Anyone who has lived through a love or few know that love, however amazing it might be, is one dimension of life – not the only one. We can and do live through heartbreaks. We can and do live without love, being alone, just by ourselves. Some for two nights or one, and some for all their years, to loosely quote Vikram Seth’s poem, “All you who sleep tonight.”
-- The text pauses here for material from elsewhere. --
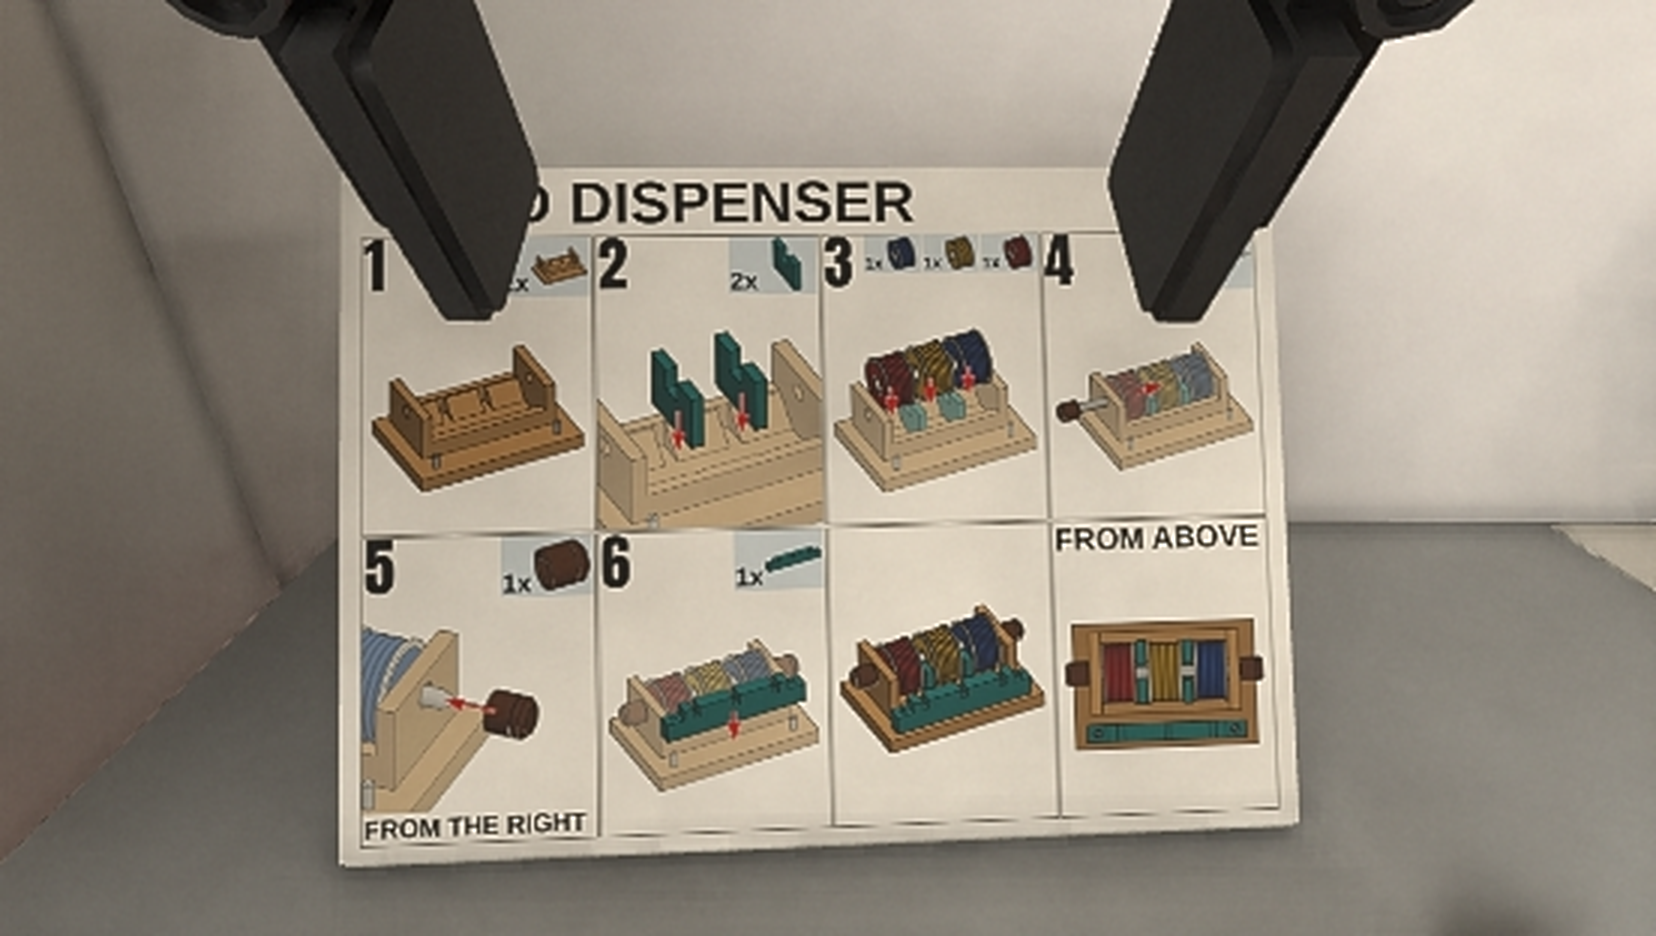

It can get very harsh and even despairing when love starts to crack and threatening to fall apart altogether. At such times, if we gave ourselves the time and space to see ourselves through all that pain, we could come out on the other side and realise that love is, after all, not everything.

Mahesh Natarajan
Mahesh Natarajan

Love is some thing alright, but it is far from being the alpha and the omega of life that we make it out to be. When love doesn’t quite work out the way we want it to work, it is one of the toughest things one goes through in life. The heart breaks, the body refuses to work, we feel like our brain is just a mass of grey concrete – hard and rough, and some days, it can seem like our soul is hanging on to our body by a thread.

Even if, in that moment, all we can do for days is to drink some water and maybe eat nothing more than a slice of bread, and otherwise just stay in bed, we need to just do it.

The pain does get easier to live with even if it doesn’t go away altogether. Our life gets bigger and we find that life is bigger, with deeper dimensions to it. The pain of losing love, knowing how anguished we can get, how hopeless and despairing, and allowing it to teach us that life is precious, not love by itself, that’s when we truly start to live.

We just need to know it. It helps if we could always know it, even before we ever experience the sweet pain of love and the harsh reality of a love falling apart, but often, we just have to experience it for ourselves.

Love is lovely, but no single love is really the most precious thing. Life is the most precious and life is lovable in and of itself.